Ишь какие зубы прорезались у Гырдымова. Того гляди цапнет. Филипп чувствовал, что Антон говорит ерунду, что между Верой Михайловной и всякой контрой вряд ли есть что общее, а тем более между Капустиным и всякой сволочью, и пошел напролом:
— Ну, ты вдругорядь такого не скажи. Надо волосы дыбом иметь. Капустин и тебя и меня в революцию вытащил, он еще при Временном правительстве большевиком был, власть брал. Где у тебя, Гырдымов, совесть? — И, плюнув, двинулся к выходу. — Башка у тя не в ту сторону варит. — Потом остановился, спросил: — Ты сам-то, Гырдымов, кто?
— Из бедняков я. Ты меня не допирай. Думаешь, мне революция не дорога? Да я за нее жизнь отдам. Не пожалею, еройски отдам, коли надобность будет.
— А когда призывался, приказчиком был. Тоже купцам помогал… — не сбивался Филипп со своей мысли.
Жилистая, цепкая рука ухватила Филиппа за плечо.
— Я знаю: вы друг за дружку стоите. Ты Капустину в рот глядишь. А я сам на своем стою.
Если бы это сказал не Гырдымов, Спартак бы только радовался, это было бы похвалой. А теперь это было обвинение неизвестно в чем.
— При чем тут стоим друг за дружку? Просто он человек…
Гырдымов, видимо, понял, что хватил лишку.
— Постой, — тише сказал он, — сразу и зашумел. Это я потому, что ныне ухо востро надо держать. Понимаешь? Чтобы щелки нигде не было. Я ведь не зря так. Помнишь, на партийном суде Курилова к стенке я требовал поставить? Не поддержали. А потом все равно…
— Ну, и там не так было, — вздыбился Филипп.

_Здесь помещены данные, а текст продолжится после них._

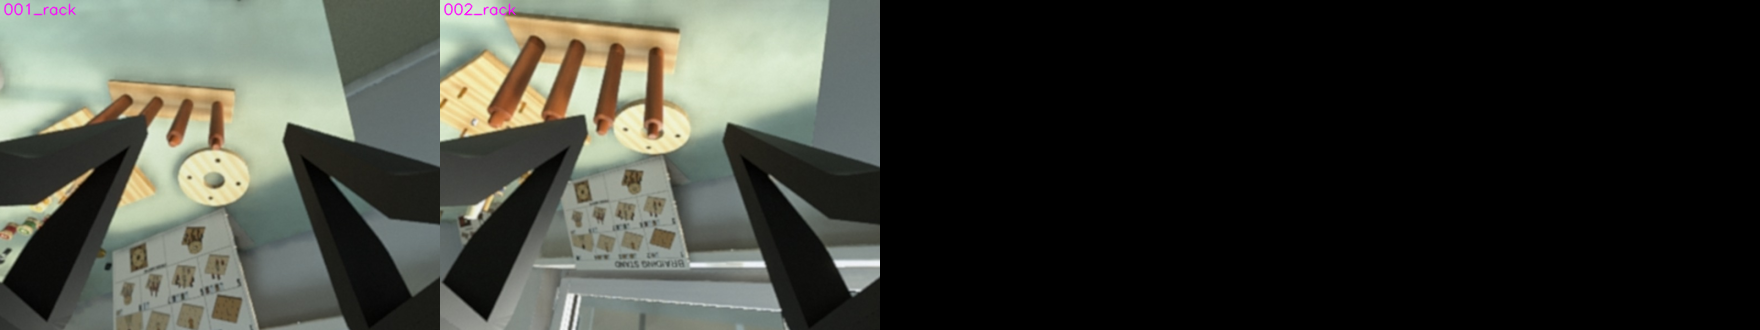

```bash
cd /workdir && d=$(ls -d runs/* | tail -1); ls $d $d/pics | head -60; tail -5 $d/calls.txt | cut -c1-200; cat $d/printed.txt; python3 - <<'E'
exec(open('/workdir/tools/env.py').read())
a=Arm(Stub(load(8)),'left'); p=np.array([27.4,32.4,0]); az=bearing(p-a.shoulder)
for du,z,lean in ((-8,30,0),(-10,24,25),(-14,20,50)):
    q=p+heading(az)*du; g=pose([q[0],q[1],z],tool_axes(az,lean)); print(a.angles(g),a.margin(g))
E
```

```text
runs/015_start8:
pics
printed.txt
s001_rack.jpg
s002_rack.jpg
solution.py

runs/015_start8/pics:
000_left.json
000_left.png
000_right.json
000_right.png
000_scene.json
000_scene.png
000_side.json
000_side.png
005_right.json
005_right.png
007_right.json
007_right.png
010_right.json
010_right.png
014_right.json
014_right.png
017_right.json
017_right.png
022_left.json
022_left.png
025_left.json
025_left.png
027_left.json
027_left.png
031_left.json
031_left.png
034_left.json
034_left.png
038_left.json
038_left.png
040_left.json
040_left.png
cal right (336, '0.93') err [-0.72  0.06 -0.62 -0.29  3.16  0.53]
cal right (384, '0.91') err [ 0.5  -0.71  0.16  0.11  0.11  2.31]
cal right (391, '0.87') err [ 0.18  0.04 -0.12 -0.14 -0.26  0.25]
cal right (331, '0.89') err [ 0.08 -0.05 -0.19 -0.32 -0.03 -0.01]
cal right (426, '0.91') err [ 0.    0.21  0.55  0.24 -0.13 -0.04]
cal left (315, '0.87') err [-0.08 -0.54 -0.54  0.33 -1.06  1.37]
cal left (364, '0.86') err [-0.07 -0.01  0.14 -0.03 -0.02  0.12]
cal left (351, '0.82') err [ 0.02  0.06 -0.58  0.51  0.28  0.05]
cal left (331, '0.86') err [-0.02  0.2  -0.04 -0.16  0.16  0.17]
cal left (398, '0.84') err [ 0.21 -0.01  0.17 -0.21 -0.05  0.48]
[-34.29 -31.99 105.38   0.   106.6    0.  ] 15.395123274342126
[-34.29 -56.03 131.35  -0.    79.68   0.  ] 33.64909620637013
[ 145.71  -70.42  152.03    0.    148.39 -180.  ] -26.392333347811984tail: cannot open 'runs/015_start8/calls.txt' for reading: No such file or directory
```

— Все равно. Было бы по-моему, не устроил бы Курилов тот разбой. Я только одинова маху дал, когда Брестский мир обсуждали. Я против пошел, чтоб буржуев давить, так разве это ошибка? Тогда не я один. Похлеще меня люди против руки тянули.
— Да, да, конечно, ты везде все наперед видишь и знаешь, — подъел Спартак, — говорить с тобой — жилы из нутра тянуть, — и повернул к двери.
Гырдымов догнал Филиппа, толкнул в плечо и улыбнулся.
— Да ты мне скажи. Может, тут что иное? Девка-то видная. А у Петруши губа не дура. Лизочка — смак. И эту, поди, приглядел?
— Что ты мелешь? — взвился Спартак.
При Капустине Гырдымов всегда с почтением держался, а тут… «Ох, подлая душа!»
— Ну, не серчай. Дай-ка табаку, что ль, — сказал Антон.
— Нет, ты все-таки вредный человек, — неохотно раскрывая вышитый Антонидой кисет, сказал Спартак. — Скоро все вкруговую у тебя будут контры. Лют ты больно. Ты заглазно-то и про меня так скажешь.
— Ты что? — угрожающе сдвинул брови Гырдымов. — Чтоб я про тебя… Я про тебя никогда не скажу. Ты рабочая кость. А злой я, это вправду. Почитай, как помню себя, каждый шпынял меня. Все в бедности. Первые сапоги надел, когда за прилавок стал. С чего добрым-то быть?
— Дорвался и вымещаешь сейчас? — зло кинул Филипп.
И, наверное, попал в точку. Сам Антон считал, что наступает вершинный момент в его жизни, но рассердился.
— Ты брось. Ухо востро держать надо.
Филипп больше слушать не стал. Надо догнать Веру Михайловну, сказать, чтобы подождала Капустина, а может, и ему, Филиппу, что расскажет.